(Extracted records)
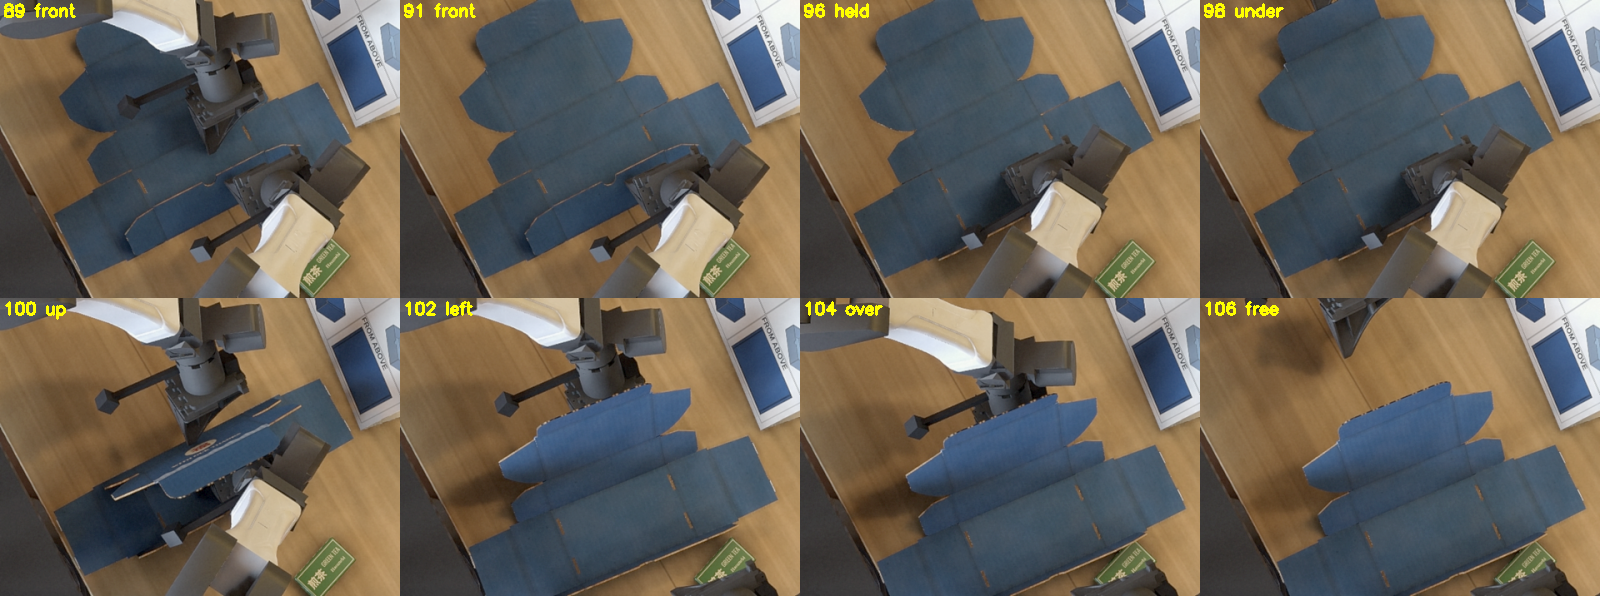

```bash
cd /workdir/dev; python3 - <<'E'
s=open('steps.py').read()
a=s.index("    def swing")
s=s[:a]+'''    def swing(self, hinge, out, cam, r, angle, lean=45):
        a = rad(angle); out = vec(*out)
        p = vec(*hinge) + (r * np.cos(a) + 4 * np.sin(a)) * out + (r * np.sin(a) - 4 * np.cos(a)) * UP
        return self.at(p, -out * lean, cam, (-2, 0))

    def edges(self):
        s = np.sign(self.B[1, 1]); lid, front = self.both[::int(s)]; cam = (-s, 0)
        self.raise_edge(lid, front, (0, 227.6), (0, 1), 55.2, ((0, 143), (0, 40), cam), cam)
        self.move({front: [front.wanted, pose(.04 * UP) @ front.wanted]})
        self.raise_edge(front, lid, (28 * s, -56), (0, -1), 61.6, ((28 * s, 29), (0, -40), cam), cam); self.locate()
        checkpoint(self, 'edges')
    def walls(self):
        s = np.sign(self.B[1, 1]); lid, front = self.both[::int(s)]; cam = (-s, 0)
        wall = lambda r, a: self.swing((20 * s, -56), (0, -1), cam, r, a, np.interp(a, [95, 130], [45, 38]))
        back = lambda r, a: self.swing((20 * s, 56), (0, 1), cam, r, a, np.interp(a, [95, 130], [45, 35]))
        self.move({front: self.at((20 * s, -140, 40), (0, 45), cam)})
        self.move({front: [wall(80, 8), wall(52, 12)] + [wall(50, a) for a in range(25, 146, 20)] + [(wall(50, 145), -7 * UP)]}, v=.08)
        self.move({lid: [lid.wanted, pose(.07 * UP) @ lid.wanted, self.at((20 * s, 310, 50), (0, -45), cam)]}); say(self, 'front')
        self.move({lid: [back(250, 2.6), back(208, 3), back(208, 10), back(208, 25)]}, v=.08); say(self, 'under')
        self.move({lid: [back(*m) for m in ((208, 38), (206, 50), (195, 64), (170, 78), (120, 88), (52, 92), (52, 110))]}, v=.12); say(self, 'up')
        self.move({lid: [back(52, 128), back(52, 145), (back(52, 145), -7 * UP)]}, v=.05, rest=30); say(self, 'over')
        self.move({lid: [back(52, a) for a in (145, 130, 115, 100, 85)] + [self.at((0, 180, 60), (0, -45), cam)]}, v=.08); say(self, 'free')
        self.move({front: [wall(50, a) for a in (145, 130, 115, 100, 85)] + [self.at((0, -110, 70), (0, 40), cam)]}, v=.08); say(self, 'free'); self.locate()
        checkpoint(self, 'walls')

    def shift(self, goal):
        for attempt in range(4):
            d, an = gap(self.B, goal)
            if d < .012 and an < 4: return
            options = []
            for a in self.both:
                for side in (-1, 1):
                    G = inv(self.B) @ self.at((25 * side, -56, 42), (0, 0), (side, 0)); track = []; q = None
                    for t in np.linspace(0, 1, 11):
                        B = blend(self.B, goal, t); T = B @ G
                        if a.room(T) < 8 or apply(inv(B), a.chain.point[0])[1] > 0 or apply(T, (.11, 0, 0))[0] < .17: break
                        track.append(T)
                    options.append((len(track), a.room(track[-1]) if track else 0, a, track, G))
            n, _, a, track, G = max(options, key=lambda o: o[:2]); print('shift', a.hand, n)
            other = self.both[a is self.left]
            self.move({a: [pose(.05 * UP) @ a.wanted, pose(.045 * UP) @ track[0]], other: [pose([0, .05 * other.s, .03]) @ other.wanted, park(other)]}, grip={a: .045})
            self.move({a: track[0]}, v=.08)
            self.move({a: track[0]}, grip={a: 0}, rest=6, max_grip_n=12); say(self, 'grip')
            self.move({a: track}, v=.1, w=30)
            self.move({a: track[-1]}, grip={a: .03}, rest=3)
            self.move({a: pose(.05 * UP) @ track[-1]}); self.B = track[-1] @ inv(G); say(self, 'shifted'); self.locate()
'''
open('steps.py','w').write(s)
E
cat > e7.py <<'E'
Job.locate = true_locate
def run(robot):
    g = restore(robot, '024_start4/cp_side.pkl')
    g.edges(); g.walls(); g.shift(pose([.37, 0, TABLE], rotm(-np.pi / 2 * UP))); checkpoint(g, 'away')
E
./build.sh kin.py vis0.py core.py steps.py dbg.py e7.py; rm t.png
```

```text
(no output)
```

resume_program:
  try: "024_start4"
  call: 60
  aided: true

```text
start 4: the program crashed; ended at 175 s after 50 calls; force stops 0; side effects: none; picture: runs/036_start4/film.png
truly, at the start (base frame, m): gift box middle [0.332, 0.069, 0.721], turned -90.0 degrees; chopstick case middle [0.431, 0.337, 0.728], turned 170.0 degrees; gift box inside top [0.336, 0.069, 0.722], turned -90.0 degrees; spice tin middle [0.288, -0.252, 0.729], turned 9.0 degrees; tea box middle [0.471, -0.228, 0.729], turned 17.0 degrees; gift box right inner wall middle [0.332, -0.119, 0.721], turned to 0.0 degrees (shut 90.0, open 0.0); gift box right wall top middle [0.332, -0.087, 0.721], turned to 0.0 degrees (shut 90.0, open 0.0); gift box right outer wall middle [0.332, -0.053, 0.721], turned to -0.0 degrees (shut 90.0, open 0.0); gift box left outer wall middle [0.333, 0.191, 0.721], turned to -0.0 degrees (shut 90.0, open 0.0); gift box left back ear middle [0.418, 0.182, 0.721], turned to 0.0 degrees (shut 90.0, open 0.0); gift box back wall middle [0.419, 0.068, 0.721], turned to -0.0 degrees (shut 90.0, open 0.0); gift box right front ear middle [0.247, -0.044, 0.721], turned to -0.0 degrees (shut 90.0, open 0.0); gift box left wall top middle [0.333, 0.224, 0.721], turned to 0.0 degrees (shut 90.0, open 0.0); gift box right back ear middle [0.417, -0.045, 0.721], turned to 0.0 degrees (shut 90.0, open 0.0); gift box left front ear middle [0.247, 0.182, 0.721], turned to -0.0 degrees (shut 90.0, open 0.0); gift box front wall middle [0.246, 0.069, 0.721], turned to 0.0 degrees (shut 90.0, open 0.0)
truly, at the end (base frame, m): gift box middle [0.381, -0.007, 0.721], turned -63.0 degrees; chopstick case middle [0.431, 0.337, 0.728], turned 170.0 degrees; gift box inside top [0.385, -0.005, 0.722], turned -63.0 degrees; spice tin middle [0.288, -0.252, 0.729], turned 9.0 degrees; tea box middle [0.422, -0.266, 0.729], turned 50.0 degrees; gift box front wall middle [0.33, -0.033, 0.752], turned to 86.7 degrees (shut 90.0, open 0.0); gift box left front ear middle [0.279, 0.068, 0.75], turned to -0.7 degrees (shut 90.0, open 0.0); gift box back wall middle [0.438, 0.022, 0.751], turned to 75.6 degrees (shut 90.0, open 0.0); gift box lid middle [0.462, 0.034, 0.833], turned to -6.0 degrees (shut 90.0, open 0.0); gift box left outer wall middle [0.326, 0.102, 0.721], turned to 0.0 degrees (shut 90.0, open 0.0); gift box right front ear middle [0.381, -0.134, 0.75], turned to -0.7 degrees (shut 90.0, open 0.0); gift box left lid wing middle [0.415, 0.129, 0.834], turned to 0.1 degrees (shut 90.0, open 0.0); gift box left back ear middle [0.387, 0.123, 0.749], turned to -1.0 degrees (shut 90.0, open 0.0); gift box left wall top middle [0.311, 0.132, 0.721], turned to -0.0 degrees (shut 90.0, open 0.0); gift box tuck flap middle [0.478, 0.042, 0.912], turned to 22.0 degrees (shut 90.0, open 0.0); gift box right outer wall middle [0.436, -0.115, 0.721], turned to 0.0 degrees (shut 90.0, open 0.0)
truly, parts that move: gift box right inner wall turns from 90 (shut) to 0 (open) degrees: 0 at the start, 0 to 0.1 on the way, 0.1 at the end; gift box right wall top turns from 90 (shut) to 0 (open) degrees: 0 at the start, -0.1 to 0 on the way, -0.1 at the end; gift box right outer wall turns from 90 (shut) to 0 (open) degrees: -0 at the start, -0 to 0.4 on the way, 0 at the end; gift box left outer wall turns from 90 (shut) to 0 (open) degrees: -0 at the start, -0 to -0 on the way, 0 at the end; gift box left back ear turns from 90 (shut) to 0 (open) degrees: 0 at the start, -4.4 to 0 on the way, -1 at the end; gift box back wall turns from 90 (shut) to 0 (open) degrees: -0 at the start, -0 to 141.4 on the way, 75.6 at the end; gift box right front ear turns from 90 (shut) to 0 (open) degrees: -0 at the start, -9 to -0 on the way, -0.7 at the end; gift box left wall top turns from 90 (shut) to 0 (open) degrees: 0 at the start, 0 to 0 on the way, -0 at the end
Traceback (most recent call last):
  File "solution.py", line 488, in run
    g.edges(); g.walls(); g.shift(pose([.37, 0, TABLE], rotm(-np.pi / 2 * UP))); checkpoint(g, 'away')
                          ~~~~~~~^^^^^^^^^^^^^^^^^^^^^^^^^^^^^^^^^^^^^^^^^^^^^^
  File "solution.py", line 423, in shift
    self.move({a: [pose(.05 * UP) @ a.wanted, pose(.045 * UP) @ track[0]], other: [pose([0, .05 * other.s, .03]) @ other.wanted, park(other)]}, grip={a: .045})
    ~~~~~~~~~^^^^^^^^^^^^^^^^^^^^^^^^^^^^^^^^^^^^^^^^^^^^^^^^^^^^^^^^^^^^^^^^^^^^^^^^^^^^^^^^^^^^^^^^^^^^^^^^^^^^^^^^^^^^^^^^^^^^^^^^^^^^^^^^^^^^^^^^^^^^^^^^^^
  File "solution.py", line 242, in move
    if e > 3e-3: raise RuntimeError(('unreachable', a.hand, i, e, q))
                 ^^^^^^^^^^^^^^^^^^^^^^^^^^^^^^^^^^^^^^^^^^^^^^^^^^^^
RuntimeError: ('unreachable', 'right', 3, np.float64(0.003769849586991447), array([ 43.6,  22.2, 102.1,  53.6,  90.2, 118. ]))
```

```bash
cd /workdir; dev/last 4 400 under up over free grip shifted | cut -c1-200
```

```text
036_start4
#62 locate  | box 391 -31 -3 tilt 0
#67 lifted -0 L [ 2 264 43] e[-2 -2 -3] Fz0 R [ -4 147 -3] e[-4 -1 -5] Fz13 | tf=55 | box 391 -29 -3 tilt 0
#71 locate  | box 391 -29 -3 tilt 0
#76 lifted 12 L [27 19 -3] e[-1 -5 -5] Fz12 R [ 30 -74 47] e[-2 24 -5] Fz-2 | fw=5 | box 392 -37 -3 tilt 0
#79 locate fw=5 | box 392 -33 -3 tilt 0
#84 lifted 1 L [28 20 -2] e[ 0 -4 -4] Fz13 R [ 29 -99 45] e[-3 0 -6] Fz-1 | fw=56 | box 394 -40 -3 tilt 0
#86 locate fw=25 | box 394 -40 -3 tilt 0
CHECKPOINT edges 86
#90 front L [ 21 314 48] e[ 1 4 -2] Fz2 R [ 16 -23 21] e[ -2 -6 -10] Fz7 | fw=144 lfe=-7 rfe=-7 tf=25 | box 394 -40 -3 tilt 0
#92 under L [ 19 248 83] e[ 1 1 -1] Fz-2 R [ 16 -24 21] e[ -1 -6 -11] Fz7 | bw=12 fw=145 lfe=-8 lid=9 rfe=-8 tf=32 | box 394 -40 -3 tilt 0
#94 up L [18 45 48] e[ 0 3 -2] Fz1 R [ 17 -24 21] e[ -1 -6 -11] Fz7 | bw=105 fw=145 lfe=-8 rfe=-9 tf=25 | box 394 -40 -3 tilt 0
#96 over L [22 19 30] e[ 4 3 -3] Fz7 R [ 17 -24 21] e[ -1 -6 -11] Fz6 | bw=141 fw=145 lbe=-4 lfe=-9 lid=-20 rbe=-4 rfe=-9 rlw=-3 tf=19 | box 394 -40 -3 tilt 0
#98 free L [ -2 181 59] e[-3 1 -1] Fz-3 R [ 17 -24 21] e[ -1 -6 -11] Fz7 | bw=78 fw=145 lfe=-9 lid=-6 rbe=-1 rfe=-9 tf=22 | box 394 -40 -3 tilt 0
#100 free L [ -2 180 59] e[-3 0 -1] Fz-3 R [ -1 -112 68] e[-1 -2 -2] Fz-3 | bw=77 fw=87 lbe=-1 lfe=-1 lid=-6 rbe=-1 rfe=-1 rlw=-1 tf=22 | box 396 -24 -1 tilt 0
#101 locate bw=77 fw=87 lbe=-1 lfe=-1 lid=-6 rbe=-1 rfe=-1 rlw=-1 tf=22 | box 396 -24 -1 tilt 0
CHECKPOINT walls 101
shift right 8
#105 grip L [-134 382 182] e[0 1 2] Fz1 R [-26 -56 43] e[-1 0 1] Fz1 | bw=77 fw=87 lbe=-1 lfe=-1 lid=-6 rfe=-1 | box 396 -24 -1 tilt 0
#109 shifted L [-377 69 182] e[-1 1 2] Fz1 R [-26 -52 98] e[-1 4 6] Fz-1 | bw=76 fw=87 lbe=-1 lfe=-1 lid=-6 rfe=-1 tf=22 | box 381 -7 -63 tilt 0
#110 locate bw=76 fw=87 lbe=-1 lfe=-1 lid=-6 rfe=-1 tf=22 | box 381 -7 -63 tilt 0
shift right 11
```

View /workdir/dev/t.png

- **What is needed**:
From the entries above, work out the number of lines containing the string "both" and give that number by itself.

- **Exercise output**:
4